Вот, заглядывали на огонек. Конечно, компанией. Без выпивки было невозможно. Курили, пили шампанское, болтали, хохотали. Ахматова демонстрировала необыкновенную гибкость, ухитряясь обернуться вокруг стула. И там между делом кто-то появлялся сбоку на крохотной эстраде. Куплеты какие-нибудь, восточные танцы. Генерал медицинской службы Кульбин пытался прочесть лекцию о футуризме с «туманными картинками» (то есть, диапозитивами), ему кричали с задних столиков: «Кончай, брат, давай-ка лучше выпьем».
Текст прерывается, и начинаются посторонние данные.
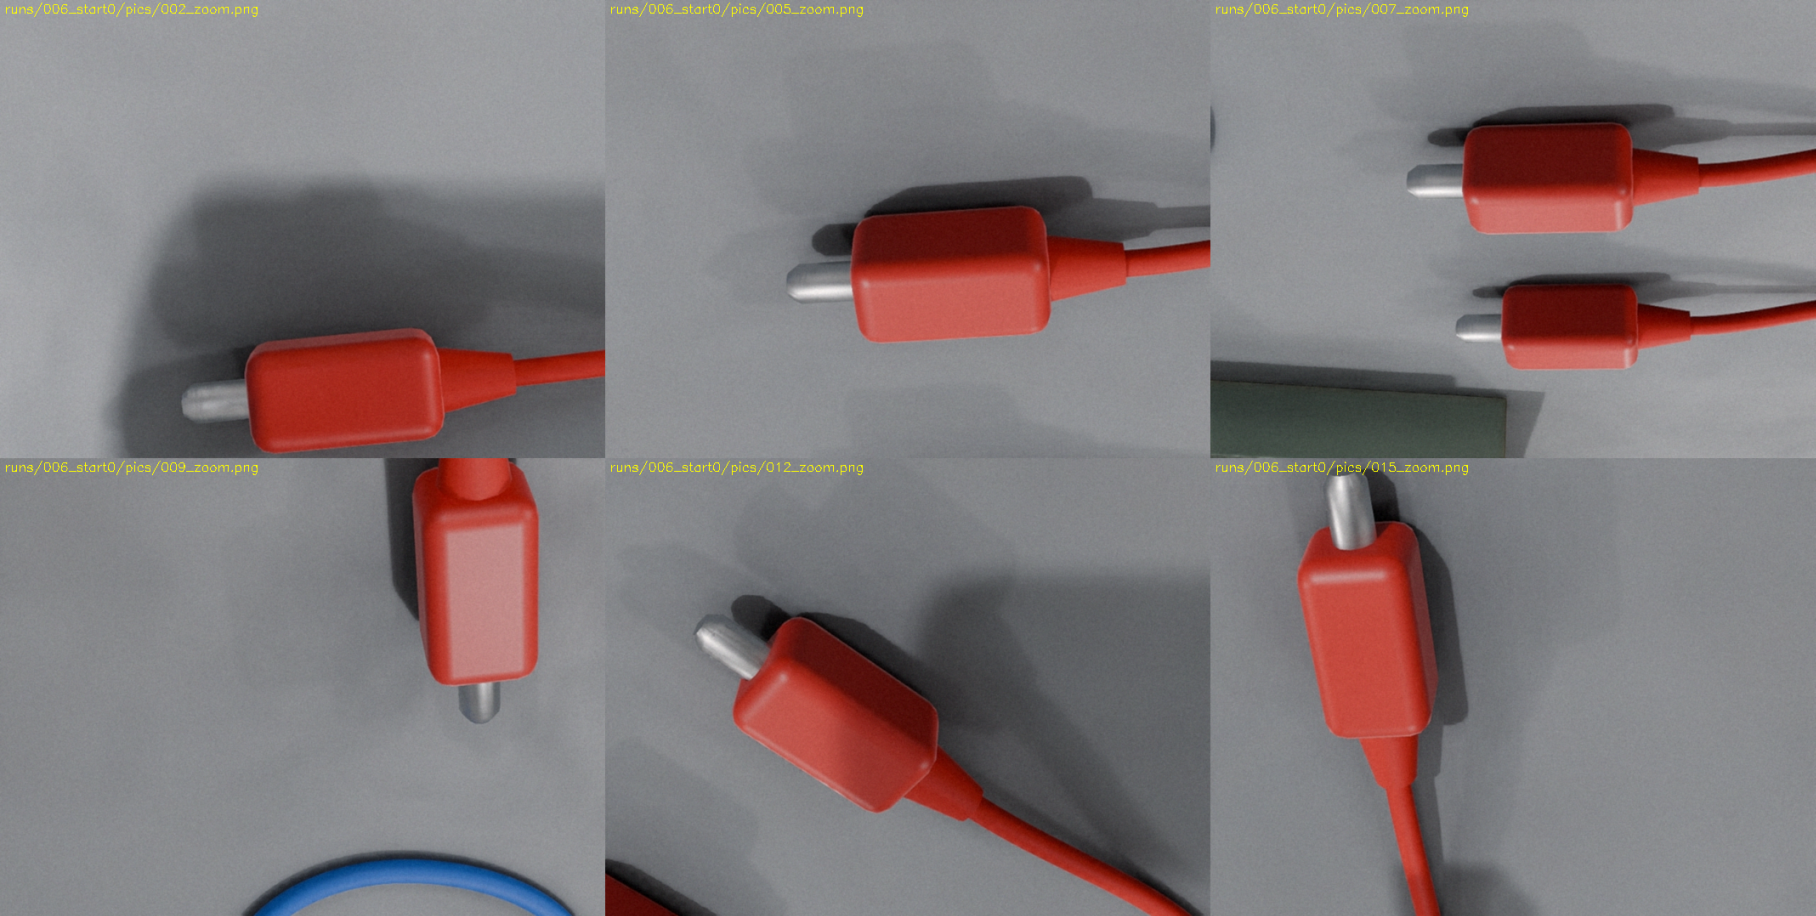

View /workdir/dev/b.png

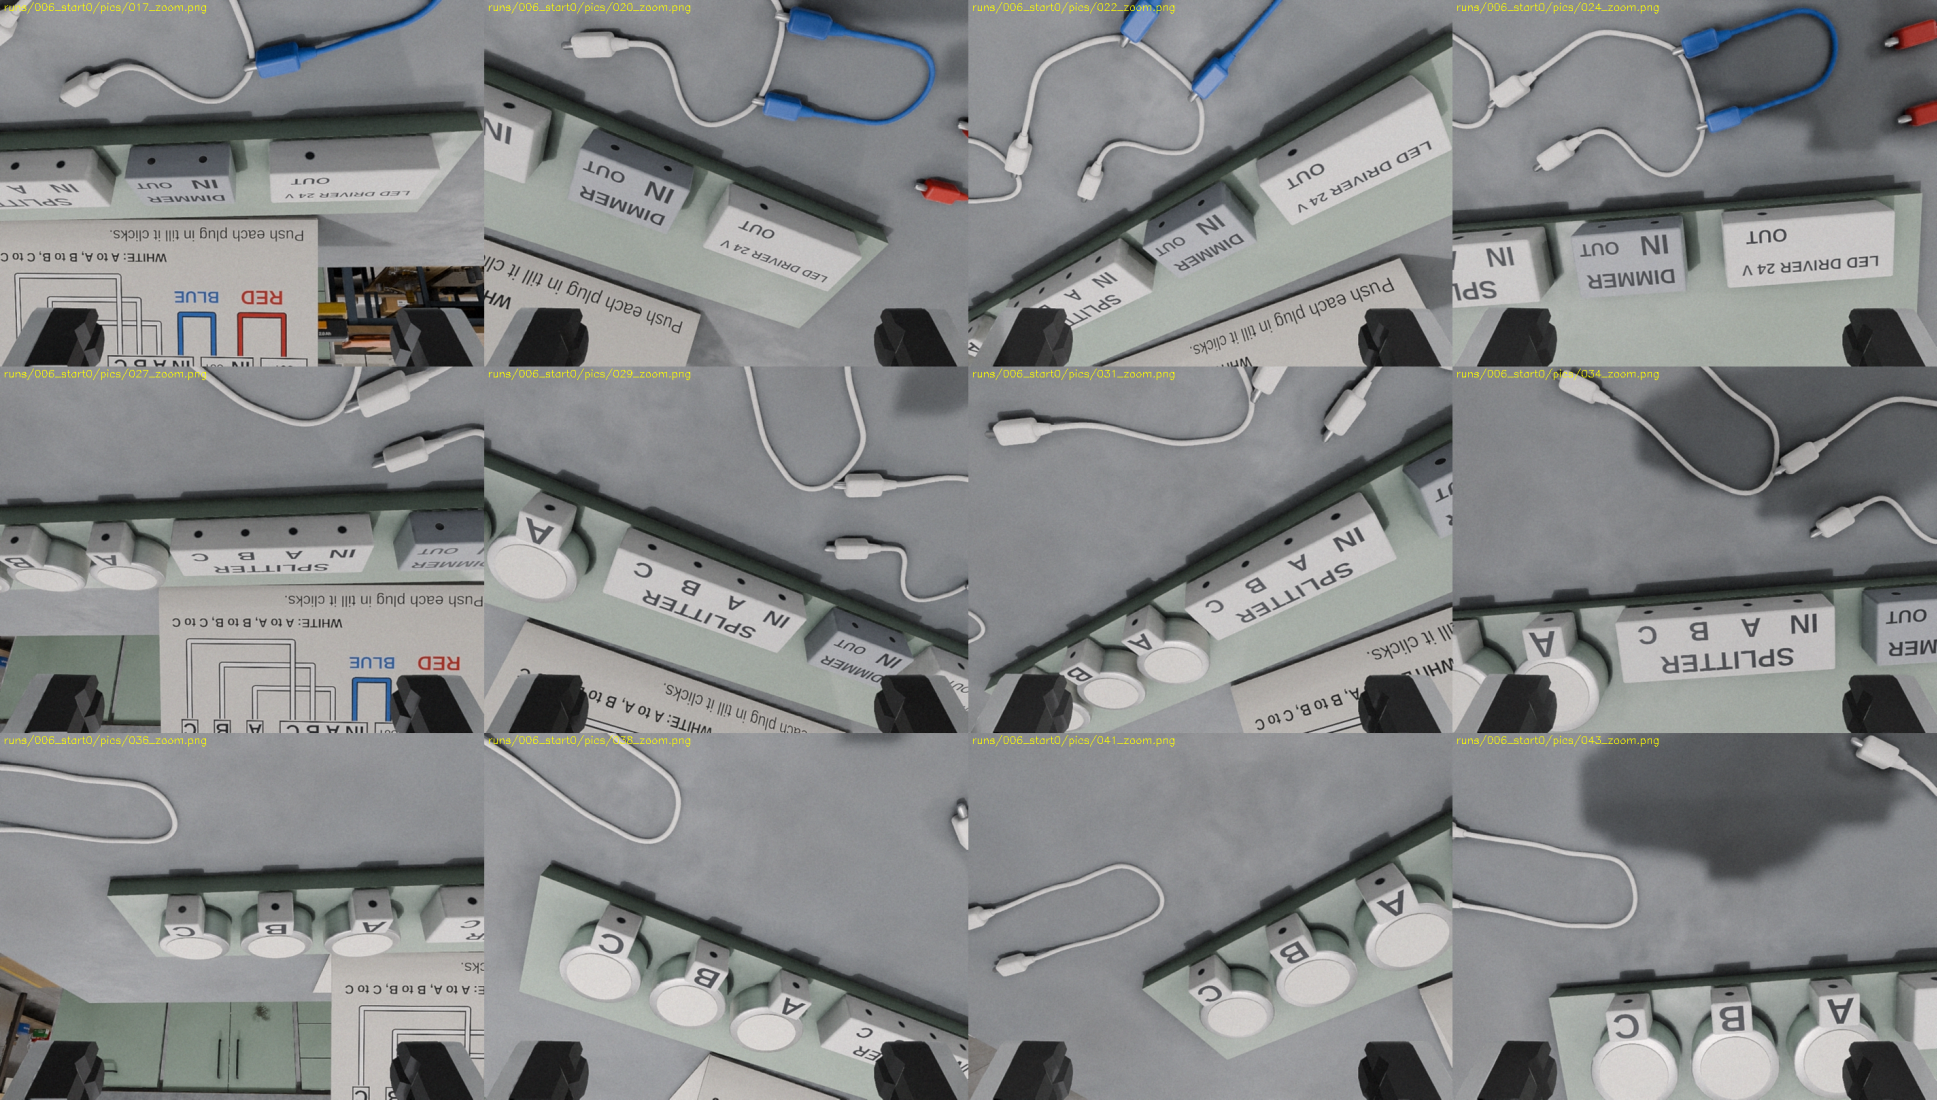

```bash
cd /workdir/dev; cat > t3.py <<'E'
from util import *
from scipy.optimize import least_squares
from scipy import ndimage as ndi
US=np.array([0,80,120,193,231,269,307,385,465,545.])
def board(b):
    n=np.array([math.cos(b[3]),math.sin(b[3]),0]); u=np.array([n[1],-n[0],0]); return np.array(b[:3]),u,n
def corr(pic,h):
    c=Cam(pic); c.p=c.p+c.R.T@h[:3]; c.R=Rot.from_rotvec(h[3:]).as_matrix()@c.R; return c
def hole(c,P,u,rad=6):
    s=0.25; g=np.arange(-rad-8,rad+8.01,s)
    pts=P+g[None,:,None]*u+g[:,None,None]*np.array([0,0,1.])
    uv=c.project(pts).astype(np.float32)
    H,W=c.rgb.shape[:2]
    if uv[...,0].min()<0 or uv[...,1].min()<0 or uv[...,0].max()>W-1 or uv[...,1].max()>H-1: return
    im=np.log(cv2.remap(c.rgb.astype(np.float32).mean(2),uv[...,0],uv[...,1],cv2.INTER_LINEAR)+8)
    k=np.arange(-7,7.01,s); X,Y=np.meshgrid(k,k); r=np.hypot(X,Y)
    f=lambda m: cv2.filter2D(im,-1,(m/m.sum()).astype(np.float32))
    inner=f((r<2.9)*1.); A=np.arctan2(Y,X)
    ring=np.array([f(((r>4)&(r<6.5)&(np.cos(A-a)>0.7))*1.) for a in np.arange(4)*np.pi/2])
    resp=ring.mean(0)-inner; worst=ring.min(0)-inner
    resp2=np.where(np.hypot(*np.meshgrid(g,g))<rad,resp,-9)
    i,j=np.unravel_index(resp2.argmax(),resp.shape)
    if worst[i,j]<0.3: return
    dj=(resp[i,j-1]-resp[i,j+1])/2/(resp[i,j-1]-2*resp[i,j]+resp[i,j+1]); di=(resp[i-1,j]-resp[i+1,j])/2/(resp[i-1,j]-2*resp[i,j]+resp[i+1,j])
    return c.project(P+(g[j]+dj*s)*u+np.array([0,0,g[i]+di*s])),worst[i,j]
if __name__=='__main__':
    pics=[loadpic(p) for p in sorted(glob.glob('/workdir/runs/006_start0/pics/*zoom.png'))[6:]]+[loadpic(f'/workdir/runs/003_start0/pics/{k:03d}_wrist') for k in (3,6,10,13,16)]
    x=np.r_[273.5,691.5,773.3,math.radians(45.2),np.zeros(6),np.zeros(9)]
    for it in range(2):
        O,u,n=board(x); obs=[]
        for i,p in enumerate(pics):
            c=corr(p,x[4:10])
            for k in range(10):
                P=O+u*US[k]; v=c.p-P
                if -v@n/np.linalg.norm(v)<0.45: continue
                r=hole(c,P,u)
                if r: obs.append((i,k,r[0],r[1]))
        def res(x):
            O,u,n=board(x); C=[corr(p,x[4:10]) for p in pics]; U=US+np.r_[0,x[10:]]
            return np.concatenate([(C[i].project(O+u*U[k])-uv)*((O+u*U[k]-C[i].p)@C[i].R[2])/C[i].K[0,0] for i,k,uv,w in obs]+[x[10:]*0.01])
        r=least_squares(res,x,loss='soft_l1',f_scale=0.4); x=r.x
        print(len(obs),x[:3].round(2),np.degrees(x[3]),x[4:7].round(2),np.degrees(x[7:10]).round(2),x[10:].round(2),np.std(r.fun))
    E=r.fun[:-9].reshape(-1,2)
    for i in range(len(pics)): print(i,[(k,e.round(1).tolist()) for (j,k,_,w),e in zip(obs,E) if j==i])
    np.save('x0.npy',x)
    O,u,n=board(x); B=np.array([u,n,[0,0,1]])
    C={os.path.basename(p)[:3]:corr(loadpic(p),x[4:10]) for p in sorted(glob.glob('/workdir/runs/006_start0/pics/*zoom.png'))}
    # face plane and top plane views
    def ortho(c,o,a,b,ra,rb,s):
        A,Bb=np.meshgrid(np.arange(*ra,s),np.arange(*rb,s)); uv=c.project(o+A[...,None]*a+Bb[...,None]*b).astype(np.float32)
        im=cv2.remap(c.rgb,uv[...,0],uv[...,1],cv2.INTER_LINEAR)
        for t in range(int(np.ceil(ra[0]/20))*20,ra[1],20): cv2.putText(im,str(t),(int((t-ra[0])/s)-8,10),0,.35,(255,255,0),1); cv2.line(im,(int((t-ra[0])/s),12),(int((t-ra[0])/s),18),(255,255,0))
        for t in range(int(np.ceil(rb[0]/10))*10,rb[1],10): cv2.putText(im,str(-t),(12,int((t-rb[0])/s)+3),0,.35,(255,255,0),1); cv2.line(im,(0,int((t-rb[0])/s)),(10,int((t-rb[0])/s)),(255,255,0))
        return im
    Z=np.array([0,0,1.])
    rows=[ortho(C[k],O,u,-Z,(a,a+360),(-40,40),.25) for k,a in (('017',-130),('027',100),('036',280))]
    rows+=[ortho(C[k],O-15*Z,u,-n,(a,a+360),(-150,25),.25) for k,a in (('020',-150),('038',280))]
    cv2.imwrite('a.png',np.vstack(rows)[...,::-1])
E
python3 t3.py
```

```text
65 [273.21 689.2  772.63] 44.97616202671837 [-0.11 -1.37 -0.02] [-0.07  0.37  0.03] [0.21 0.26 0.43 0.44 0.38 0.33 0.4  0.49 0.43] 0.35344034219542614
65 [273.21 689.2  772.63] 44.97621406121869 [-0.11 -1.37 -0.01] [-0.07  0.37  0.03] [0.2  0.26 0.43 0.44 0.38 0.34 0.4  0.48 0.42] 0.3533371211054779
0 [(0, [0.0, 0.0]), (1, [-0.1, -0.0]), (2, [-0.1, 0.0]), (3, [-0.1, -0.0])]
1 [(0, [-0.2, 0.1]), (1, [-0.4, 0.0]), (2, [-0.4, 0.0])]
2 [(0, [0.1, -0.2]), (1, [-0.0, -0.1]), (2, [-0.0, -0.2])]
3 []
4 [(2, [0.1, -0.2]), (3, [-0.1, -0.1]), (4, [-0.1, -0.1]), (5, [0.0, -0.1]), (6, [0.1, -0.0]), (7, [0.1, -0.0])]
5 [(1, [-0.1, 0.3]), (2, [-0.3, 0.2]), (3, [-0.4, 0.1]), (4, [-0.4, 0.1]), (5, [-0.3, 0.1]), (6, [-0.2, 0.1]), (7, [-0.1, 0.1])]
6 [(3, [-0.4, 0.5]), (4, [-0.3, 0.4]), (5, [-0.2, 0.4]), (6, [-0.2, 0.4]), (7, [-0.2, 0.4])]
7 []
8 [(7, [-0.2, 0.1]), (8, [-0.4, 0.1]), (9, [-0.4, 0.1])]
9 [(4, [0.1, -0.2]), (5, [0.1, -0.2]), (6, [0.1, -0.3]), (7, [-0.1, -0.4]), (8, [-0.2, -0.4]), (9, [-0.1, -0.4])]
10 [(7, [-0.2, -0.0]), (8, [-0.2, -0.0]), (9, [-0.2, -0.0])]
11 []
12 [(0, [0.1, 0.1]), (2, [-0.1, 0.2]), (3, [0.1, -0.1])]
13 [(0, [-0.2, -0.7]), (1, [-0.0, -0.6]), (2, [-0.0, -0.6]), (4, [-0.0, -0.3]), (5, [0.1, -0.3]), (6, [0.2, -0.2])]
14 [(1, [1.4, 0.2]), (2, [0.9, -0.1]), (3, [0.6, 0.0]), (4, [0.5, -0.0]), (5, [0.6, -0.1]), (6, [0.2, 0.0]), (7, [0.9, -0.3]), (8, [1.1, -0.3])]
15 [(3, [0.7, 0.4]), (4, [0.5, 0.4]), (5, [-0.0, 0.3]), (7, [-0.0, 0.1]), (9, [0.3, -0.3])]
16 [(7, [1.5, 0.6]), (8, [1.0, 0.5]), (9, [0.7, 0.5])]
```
Кузмин с теплотой описал «Собаку», под именем «Совы», в романе «Плавающие-путешествующие». «Импровизация вообще вещь опасная и потому устроители кабачка хотя и не переставали говорить о свободном творчестве, были отчасти рады, что известная последовательность установилась сама собою. А последовательность была такова. Сперва приезжали посторонние личности и кое-кто из своих, кто были свободны. Тут косились, говорили вполголоса, бесцельно бродили, скучали, зевали, ждали. Потом имела место, так сказать, официальная часть вечера, иногда состоявшая из одного-двух номеров, а иногда ни из чего не состоявшая. Тут не только импровизация, но даже простейшая непредвиденность была устранена, и все настоящие приверженцы „Совы’ смотрели на этот второй период, как на подготовление к третьему, самому интересному для них. Когда от выпитого вина, тесноты душного воздуха, предвзятого намерения и подлинного впечатления, что тут, в „Сове“, стесняться нечего, — у всех глаза открывались, души, языки и руки освобождались, — тогда и начиналось самое настоящее… Это была повальная лирика, то печальная, то радостная, то злобная, но всегда полупьяная, если не от вина, то от самих себя“. Или, говоря стихами того же автора, „здесь цепи многие развязаны, все сохранит подземный зал, и те слова, что ночью сказаны, другой бы утром не сказал“».
Руки — да, освобождались. Как это писал Бенедикт Константинович: «украдкой целовали Жоржики Адамовичи потные руки Жоржиков Ивановых и сжимали друг другу под столом блудливые колени»… Прокомментируем, чтоб к этому не возвращаться. Георгий Владимирович Иванов, приятелями своими эгофутуристами называемый «баронесса», происходил из военной дворянской семьи, учился во 2-м кадетском корпусе (имени А. Ф. Шенина). С шестнадцати лет по протекции Кузмина и Городецкого стал печататься. Первый его сборник «Отплытие на остров Цитеру» вышел одновременно с открытием «Собаки»: под новый 1912 год. Не мог он, естественно, не быть под сильным влиянием Кузмина, но потом заговорил собственным голосом, одним из красивейших в этой невероятной какофонии — русской поэзии XX века.